In the following account of the ancient Scandinavian religion, an attempt has been made to exhibit what is really known of the religious beliefs and practices of the people as distinct from the mythological fancies of the poets. With the evidence which we possess, it is impossible to determine how far the latter ever formed any part of a real popular relgion: in some respects there seems to be a decided opposition between the two. The mythology, as it is found in the old poems and in the Prose Edda, has been the subject of much learned speculation, and various theories as to the original functions of the different gods and goddesses have from time to time been advanced, and have met with more or less acceptance. Much has also been written on the question how far the original conceptions had been modified under classic and Christian influences even before Christianity was finally accepted in the north. All discussion of these matters is here omitted in favour of a more direct investigation into the purely religious aspect of the old faith, so far as the existing materials admit of this.
About Author:
Sir William Alexander Craigie (13 August 1867 - 2 September 1957) was a philologist and a lexicographer.
A graduate of the University of St Andrews, he was the third editor of the Oxford English Dictionary and co-editor (with C. T. Onions) of the 1933 supplement. From 1916 to 1925 he was also Rawlinson and Bosworth Professor of Anglo-Saxon in the University of Oxford. He married Jessie Kinmond Hutchen of Dundee, born 1864 or 65, died 1947, daughter of William.
He lectured on lexicography at the University of Chicago while working on the Dictionary of American English and the Dictionary of the Older Scottish Tongue, a project he pioneered. Many twentieth-century American lexicographers studied under Craigie as a part of his lectureship, including Clarence Barnhart, Jess Stein, Woodford A. Heflin, Robert Ramsey, Louise Pound, and Allen Walker Read.

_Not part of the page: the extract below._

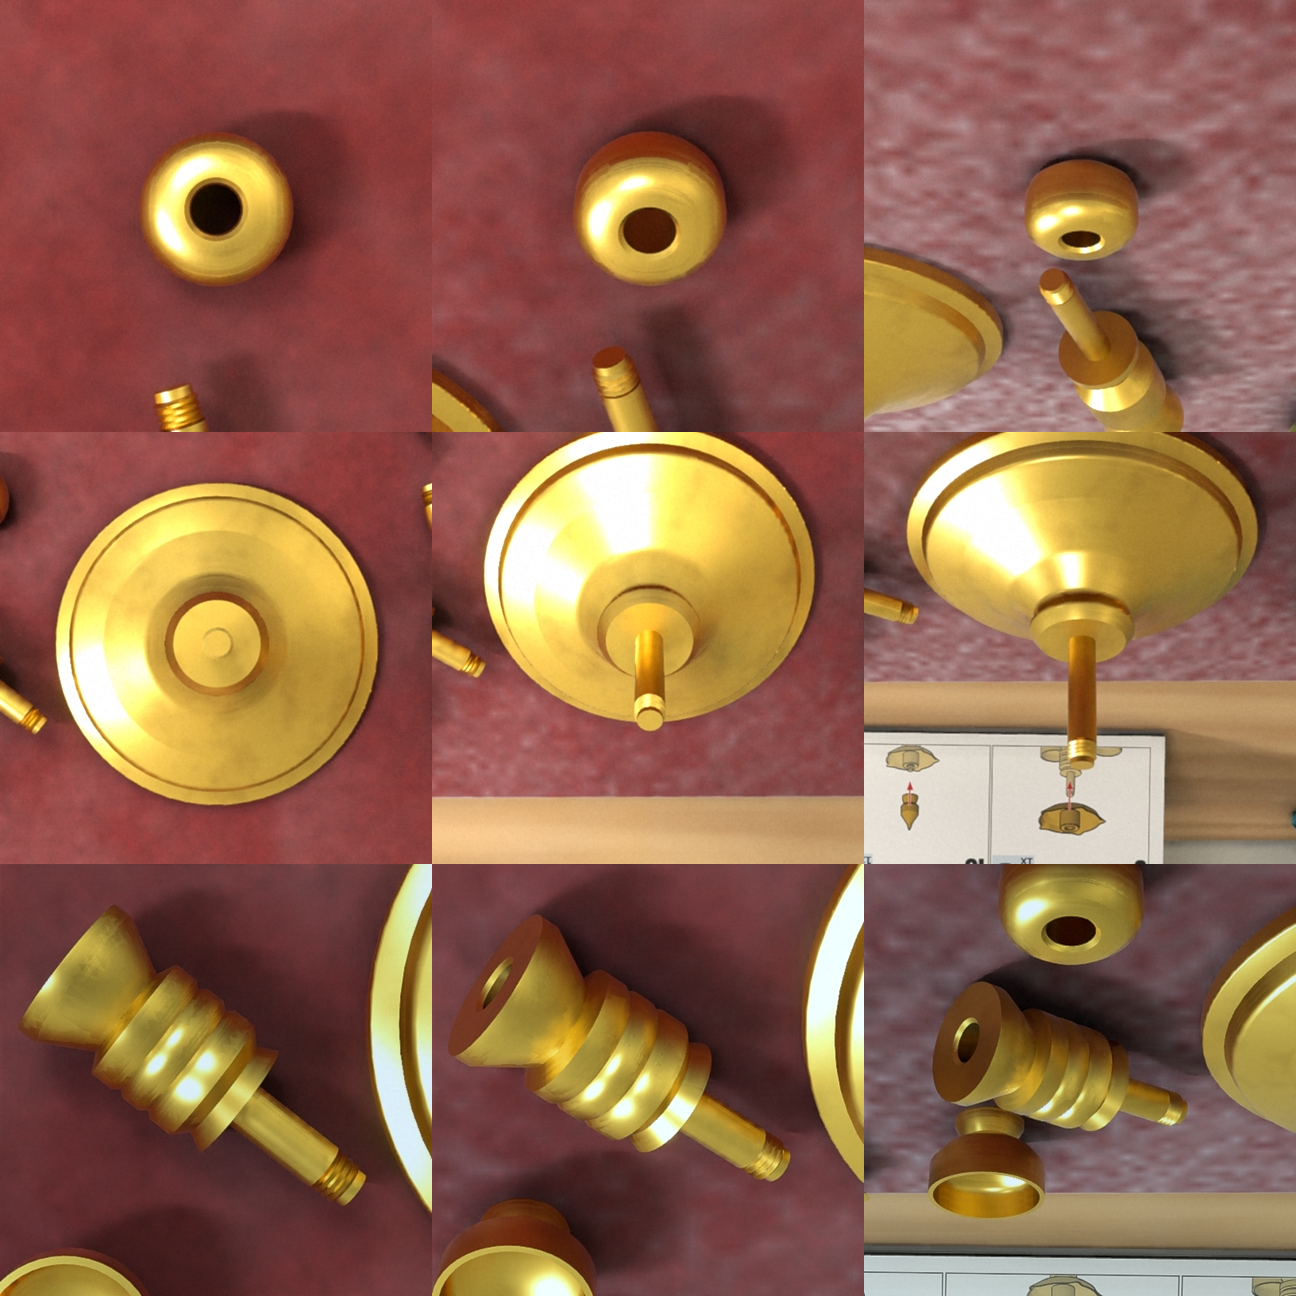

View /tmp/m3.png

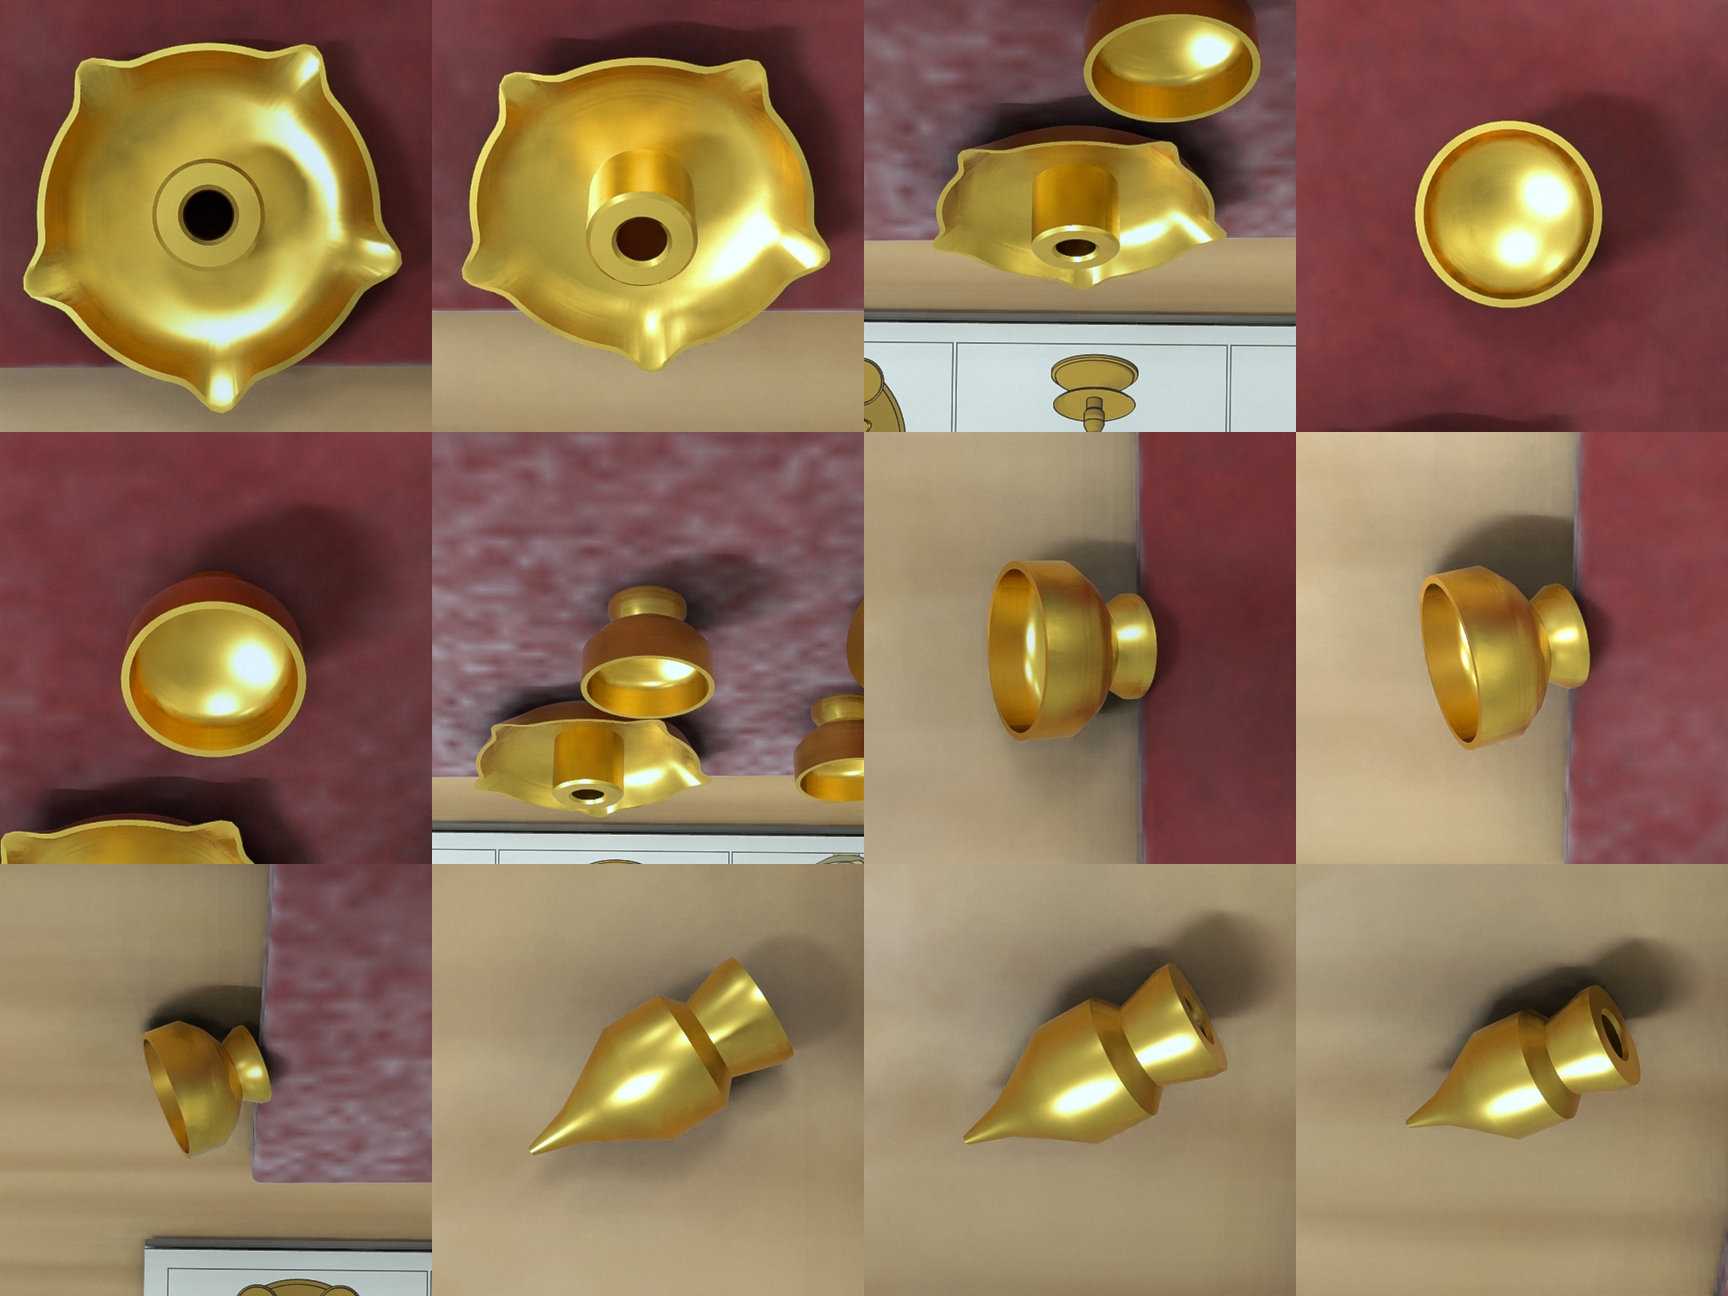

During his career as a man of words, Craigie edited loads of other dictionaries, the Temple Classics edition of 'Burns' and wrote monographs (detailed scholarly pieces of essay or book length on a specific subject) and textbooks on the English language. Craigie also wrote a large number of papers for the Society of Pure English, founded by Robert Bridges, including several on the evolution of English spelling. In addition to his grasp of what Anthony Burgess called the 'Anguish Languish', Cragie was the author of many other works that became definitive texts on the philology and literature of Scotland and Scandinavia. If you're interested in things like 'ologies' and 'uistics' and 'ographies', philology is the study of language from written historical sources, lexicography is the art or craft of compiling, writing and editing dictionaries, and linguistics is the scientific study of human language.
Craigie was also fluent in Icelandic and an expert in the field of rimur. He made many valuable contributions in that field. His interest was awakened by a winter of study in Copenhagen, then the centre of Norse philology. He compiled the complete Oxford edition of Hans Christian Andersen's fairy tales, with previously untranslated tales being supplied by his wife. He befriended many of the great Norse philologists of the time and came across sera Einar Gumundsson's seventeenth-century Skotlands rimur, dealing with the Gowrie Conspiracy. Being a Scotsman himself, there was no way back, and he continued research in that field till the end of his life.
Cragie's brainchild is now known as 'DOST' and covers the language from the era of 'pre-literary' Scots, when there was a very meagre, extant literary output (literally nothing more than Barbour's 'Brus' and the 'Legends of the Saints'), through that of 'early' Scots (1375 to 1450), to 'middle' Scots (up to 1700). The dictionary was intended to present the entire Older Scottish vocabulary as it was preserved in literary, documentary and other records. In a 1937 preface to the earliest volumes, Cragie wrote that "it may not be superfluous to mention that in undertaking and carrying out this work I have had the advantage of a familiar knowledge of the Scottish tongue from my earliest years, and an interest in its older literature from the age of twelve." Sir William Alexander Craigie died at the age of ninety years and one month, in Watlington, in Oxfordshire, on the 2nd of September, 1957.